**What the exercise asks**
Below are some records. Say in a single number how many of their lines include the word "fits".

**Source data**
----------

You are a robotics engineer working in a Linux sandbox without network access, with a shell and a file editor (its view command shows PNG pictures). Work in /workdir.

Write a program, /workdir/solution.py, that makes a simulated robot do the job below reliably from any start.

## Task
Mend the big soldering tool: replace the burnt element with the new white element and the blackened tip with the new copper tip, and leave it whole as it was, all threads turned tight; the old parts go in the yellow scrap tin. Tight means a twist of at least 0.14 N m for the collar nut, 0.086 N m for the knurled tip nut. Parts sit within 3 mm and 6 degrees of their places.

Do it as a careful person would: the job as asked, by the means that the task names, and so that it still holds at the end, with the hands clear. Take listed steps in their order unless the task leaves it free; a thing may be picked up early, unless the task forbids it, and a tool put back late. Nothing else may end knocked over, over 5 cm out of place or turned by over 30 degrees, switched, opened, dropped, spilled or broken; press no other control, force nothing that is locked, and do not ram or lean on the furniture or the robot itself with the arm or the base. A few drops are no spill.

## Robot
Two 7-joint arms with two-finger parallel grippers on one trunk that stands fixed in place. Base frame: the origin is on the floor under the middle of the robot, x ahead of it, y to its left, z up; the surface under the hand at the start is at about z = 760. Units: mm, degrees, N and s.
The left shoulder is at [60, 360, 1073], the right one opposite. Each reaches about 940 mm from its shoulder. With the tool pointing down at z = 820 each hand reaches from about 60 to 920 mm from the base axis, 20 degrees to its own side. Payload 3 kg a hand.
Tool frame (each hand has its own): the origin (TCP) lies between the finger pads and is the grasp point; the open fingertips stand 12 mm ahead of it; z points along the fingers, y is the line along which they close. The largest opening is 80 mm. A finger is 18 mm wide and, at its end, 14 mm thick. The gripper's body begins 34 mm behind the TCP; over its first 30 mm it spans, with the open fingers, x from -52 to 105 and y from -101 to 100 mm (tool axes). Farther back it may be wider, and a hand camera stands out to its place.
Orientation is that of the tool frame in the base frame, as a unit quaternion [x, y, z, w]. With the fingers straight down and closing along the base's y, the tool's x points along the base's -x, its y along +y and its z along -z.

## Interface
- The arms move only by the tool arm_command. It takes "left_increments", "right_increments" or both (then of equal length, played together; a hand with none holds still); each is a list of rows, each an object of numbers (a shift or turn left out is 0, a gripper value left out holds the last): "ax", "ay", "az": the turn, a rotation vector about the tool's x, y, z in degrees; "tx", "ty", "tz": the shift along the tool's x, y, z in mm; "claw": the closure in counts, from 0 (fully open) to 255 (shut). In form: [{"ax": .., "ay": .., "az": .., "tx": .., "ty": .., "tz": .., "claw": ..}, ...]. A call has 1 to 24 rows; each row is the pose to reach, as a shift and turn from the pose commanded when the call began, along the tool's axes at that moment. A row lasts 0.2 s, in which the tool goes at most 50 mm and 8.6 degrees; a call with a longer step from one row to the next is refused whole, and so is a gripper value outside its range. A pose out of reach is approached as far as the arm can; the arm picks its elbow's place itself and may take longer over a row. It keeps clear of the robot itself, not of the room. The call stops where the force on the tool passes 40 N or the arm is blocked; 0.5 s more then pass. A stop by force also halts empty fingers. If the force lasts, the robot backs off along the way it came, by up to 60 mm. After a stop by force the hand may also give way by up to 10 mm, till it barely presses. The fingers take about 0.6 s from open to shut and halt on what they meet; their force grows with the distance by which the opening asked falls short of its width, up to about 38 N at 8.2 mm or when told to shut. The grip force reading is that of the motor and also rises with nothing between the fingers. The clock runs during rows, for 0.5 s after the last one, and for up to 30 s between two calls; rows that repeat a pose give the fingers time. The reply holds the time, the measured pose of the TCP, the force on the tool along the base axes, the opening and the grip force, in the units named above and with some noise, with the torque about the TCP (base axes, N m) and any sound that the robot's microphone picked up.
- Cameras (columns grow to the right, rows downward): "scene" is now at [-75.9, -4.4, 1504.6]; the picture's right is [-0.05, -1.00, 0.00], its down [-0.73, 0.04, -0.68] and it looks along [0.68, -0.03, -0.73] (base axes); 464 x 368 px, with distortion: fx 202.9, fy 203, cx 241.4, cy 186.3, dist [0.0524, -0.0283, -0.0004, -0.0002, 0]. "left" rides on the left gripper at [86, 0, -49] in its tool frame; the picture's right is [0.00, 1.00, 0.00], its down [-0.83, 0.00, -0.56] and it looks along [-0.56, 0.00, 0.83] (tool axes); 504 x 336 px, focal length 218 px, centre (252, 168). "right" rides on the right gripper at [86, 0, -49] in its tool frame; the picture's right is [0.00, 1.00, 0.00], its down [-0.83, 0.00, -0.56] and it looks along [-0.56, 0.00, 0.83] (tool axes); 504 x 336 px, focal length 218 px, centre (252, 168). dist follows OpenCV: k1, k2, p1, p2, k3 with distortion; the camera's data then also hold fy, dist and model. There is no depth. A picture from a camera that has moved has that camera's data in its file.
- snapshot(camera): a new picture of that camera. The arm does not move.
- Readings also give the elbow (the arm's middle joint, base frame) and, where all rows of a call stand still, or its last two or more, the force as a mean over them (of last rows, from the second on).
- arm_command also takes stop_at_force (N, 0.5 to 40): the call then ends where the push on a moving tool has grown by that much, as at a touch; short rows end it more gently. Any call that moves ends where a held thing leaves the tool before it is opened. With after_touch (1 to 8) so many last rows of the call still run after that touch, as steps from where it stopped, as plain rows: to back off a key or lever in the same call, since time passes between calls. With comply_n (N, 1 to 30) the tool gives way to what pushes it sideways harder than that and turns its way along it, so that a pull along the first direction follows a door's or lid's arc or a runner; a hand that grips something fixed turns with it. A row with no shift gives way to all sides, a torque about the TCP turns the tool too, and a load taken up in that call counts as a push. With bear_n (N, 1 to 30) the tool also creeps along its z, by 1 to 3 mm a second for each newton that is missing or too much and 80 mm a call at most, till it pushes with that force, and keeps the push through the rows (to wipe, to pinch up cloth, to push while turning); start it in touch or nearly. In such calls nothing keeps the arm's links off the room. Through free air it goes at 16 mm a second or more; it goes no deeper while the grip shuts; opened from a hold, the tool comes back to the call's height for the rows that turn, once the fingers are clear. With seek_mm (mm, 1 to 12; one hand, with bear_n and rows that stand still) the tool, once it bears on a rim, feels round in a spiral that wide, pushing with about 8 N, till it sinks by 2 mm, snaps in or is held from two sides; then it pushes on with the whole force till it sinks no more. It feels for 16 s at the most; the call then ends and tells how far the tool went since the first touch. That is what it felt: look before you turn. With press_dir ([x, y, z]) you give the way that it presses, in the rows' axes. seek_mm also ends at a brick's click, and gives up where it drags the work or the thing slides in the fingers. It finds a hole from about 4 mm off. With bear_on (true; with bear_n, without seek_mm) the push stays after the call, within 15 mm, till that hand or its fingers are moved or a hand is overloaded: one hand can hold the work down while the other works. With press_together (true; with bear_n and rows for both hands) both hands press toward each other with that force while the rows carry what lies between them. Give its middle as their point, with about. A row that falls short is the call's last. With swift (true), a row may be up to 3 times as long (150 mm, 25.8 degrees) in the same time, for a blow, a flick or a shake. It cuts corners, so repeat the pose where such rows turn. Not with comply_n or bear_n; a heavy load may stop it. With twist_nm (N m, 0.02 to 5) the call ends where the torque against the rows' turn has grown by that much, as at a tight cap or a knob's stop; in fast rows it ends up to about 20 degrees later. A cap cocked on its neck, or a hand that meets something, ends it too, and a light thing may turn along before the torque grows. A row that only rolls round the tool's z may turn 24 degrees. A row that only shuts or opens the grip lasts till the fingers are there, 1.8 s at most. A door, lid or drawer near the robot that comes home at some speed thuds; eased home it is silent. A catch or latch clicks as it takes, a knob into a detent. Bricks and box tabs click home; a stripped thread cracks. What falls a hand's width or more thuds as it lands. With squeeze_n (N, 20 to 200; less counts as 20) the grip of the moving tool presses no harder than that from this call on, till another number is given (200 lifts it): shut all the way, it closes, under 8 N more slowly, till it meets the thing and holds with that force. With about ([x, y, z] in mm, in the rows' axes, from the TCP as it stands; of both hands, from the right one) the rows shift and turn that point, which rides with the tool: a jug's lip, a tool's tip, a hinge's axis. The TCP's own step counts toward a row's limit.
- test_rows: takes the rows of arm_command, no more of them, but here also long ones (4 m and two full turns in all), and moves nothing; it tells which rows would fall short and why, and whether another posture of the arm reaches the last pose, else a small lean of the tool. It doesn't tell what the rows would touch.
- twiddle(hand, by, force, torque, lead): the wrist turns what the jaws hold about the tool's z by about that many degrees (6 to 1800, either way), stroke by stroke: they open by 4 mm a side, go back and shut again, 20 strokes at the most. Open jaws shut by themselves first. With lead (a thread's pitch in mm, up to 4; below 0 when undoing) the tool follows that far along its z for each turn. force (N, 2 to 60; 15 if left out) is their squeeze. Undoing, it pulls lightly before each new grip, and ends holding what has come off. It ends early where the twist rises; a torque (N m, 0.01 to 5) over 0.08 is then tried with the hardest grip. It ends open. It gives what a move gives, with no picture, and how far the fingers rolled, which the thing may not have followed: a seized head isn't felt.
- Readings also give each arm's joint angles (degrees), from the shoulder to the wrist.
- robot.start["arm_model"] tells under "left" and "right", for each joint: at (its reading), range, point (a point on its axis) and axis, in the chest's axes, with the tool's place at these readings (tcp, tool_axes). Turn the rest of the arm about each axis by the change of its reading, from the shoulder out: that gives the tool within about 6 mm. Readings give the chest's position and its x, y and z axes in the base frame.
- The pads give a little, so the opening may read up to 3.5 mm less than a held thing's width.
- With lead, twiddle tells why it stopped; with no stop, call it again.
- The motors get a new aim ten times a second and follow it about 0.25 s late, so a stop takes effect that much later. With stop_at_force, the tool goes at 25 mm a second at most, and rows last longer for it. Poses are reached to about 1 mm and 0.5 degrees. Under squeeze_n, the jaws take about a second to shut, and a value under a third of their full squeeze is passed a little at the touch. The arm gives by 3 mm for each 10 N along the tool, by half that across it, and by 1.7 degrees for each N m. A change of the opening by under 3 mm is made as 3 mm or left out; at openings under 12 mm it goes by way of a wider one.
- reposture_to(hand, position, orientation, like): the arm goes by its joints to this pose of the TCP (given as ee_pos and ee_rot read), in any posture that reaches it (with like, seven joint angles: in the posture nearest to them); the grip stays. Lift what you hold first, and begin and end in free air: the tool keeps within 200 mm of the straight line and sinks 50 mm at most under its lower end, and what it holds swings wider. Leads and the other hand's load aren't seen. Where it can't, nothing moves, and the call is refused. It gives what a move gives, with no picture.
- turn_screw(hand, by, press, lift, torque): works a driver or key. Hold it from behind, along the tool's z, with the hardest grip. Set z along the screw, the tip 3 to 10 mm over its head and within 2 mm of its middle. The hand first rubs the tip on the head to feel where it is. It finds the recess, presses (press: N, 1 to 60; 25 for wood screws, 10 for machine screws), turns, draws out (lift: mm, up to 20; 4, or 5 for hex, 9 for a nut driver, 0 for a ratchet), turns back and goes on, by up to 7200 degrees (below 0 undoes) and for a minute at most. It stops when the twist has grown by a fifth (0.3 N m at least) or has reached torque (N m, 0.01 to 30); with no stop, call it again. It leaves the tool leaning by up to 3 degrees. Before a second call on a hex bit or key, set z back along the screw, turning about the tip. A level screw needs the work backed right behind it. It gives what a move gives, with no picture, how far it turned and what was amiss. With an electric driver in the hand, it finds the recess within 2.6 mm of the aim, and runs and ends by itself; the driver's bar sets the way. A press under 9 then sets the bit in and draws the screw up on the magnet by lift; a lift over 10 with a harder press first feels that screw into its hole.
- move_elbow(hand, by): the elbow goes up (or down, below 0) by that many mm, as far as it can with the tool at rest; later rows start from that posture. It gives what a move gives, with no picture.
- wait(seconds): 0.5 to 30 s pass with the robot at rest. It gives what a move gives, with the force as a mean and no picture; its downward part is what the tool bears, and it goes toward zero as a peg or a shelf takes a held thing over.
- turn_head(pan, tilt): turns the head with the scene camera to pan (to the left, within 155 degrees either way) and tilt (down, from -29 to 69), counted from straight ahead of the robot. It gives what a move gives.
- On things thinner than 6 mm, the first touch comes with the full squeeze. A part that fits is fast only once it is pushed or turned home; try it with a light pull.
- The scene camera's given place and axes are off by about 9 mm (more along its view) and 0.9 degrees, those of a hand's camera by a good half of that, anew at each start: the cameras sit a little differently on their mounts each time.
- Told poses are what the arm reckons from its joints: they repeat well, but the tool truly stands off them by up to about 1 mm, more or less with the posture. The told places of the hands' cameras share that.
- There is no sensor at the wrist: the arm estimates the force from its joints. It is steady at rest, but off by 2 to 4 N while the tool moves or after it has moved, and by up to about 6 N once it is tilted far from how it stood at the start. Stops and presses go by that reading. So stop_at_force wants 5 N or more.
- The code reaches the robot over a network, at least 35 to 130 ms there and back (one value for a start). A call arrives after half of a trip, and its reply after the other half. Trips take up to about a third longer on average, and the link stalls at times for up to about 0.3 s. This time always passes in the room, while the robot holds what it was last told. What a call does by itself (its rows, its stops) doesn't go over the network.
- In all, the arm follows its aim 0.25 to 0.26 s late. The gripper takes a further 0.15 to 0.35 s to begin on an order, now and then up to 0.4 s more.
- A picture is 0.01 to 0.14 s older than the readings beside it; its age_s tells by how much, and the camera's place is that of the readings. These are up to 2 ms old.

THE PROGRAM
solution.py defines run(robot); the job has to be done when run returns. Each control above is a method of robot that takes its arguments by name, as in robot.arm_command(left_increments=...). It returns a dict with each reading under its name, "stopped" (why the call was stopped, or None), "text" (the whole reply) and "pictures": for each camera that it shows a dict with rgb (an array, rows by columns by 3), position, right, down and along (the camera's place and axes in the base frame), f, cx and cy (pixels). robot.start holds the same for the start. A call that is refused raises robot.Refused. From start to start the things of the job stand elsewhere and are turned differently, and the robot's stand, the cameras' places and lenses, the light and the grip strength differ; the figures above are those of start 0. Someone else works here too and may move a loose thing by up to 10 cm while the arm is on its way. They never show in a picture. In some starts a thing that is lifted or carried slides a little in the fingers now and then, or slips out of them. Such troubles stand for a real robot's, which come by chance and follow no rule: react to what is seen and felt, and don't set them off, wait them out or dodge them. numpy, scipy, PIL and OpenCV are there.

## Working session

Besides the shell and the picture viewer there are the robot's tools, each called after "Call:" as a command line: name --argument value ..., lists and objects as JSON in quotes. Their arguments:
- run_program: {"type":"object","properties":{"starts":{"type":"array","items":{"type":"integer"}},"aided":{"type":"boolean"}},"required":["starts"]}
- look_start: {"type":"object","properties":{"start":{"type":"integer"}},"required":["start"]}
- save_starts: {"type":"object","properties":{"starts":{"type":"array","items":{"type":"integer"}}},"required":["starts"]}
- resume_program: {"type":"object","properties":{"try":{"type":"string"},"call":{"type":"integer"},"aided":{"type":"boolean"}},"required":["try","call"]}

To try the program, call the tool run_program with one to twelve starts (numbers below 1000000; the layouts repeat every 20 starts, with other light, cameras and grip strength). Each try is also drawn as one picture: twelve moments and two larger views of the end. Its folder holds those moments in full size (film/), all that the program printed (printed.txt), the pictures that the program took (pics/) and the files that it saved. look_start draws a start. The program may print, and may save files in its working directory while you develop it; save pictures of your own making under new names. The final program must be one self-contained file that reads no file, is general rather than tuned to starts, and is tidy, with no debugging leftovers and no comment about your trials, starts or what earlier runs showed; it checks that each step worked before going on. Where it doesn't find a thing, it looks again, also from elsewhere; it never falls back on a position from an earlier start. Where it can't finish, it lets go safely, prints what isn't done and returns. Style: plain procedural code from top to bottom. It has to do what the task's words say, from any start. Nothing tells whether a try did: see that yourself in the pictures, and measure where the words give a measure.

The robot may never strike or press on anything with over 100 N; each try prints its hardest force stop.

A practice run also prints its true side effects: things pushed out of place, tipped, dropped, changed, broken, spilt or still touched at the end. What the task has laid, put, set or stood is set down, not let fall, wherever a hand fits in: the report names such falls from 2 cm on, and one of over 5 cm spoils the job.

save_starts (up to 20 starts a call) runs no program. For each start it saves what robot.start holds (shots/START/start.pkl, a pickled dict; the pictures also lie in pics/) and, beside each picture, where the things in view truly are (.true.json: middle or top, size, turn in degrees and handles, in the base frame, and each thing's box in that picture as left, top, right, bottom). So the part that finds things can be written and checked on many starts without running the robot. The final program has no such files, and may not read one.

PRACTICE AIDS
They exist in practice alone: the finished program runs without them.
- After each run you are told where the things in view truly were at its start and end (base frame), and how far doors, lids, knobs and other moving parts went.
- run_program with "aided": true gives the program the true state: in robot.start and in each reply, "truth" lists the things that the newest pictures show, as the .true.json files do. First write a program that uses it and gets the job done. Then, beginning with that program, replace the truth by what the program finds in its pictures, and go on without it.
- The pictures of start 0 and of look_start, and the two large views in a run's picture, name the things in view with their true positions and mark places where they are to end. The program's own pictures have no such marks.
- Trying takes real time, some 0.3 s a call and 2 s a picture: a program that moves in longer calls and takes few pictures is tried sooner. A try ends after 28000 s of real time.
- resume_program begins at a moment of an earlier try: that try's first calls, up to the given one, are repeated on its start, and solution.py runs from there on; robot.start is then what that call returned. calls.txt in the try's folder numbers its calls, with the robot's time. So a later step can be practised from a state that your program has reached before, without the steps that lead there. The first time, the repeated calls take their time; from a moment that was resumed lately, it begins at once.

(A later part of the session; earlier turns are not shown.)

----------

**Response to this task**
2